И папа, и я, разумеется, все это знали. Но есть такие вещи, о которых нельзя просто рассказать, которым нельзя просто научить. Мама и Гарри жили в ином мире, где самым главным были слова. Они прочитывали массу книг, которые доставляли в дом целыми ящиками из лондонских книжных магазинов и библиотек. Мама писала длинные, полные сдержанного раздражения письма и рассылала их в разные города Англии – своим сестрам и братьям в Кембридж и в Лондон, своей тете в Бристоль. Всегда слова, слова, слова. Болтовня, сплетни, книги, игры, поэзия и даже песни, слова которых тоже сперва нужно выучить.

А в том мире, где жили мы с папой, слов требовалось очень немного. Мы оба чувствовали, как по спине бегут мурашки, если в небе во время сенокоса прогремит гром, грозящий ливнем; и тогда нам достаточно было кивнуть друг другу, и я тут же отправлялась на другой конец поля, а папа спешил на дальние поля, чтобы поторопить людей с закладыванием сена в скирды. А если в начале жатвы мы чуяли в воздухе запах дождя, то, не говоря ни слова, разворачивали своих коней и спешили объехать поля и остановить жнецов, не дать им срезать пшеницу до того, как начнется буря. Все это были очень важные вещи, но меня никто им не учил; я, казалось, знала их от рождения, потому что родилась и выросла в Широком Доле, и это действительно был мой мир.

А что касается «широкого мира», то, с моей точки зрения, он вообще вряд ли существовал. Мама, например, протягивая отцу какое-то письмо, говорила: «Как забавно…». И отец охотно кивал, соглашаясь: «Да, забавно», однако было видно, что все это ему совершенно неинтересно, если, конечно, не касается цен на пшеницу или на шерсть.
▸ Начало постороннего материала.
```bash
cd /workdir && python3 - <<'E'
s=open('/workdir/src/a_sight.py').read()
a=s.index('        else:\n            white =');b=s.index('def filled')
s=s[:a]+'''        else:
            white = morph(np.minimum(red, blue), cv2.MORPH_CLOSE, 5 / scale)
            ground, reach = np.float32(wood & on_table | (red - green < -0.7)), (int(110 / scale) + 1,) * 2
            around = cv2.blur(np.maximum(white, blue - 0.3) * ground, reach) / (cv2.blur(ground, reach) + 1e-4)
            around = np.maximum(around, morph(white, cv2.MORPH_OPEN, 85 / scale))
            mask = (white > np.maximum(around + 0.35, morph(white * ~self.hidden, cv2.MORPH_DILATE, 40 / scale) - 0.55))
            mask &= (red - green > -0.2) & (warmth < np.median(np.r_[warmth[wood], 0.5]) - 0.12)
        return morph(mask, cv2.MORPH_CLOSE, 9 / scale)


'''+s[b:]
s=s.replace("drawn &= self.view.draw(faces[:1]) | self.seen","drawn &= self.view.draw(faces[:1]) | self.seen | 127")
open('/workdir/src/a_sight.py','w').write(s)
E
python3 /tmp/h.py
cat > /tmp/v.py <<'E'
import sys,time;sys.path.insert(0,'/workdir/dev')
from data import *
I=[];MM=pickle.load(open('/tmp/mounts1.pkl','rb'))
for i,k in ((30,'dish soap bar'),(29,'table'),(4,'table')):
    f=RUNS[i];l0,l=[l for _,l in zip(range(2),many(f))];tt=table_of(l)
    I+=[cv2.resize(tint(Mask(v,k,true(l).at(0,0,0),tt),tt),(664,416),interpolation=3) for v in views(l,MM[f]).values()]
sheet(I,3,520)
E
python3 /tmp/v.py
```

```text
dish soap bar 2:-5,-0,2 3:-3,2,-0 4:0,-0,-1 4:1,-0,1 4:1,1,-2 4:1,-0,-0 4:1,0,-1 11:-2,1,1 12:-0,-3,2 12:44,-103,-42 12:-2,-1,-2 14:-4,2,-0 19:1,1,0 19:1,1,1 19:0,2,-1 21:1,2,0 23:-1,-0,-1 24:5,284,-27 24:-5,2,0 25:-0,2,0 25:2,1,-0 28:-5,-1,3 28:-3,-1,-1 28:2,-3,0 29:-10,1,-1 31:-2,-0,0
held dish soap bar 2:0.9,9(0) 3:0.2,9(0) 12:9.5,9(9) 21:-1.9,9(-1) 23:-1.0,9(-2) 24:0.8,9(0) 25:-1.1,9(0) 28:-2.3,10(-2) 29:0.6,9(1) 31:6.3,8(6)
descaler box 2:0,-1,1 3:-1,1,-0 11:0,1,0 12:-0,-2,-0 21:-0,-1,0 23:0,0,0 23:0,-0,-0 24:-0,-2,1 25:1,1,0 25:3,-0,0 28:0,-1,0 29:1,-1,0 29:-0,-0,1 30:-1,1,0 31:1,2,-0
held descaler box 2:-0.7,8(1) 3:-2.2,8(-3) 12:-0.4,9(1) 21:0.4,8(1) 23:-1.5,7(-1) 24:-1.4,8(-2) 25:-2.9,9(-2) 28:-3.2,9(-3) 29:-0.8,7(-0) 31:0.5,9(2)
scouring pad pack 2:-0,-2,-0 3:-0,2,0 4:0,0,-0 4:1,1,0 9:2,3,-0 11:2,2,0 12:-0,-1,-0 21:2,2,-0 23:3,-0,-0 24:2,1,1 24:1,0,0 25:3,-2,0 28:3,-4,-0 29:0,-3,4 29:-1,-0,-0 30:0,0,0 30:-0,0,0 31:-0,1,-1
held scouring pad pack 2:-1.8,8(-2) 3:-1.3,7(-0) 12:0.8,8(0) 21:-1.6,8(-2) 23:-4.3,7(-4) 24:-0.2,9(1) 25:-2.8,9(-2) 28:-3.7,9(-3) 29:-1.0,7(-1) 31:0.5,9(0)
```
Мы, конечно, посещали некоторые, избранные, дома графства. Зимой родители принимали приглашения на званые вечера, а мама время от времени во-зила меня и Гарри в гости к детям наших соседей Хейверингов, чей дом находился милях в десяти от нас, или в Чичестер к супругам де Курси. Но в целом корни нашей жизни покоились глубоко в земле Широкого Дола, и она, эта жизнь, протекала спокойно и размеренно за стенами нашего обширного парка в почти полной изоляции от внешнего мира.

И мой отец, проведя целый день в седле на пастбищах или в поле, больше всего любил посидеть вечерком в розарии, дымя сигарой и глядя, как в жемчужного цвета небе загораются первые звезды и летучие мыши начинают, попискивая, сновать прямо над головой. Мама, взглянув на сидящего в саду отца, с коротким вздохом отворачивалась от окна и принималась снова писать свои длинные письма в Лондон или Бристоль. И в такие минуты даже я, совсем еще ребенок, понимала, как она несчастлива. Однако власть нашего отца, хозяина этого поместья, и власть самой земли Широкого Дола заставляли ее молчать.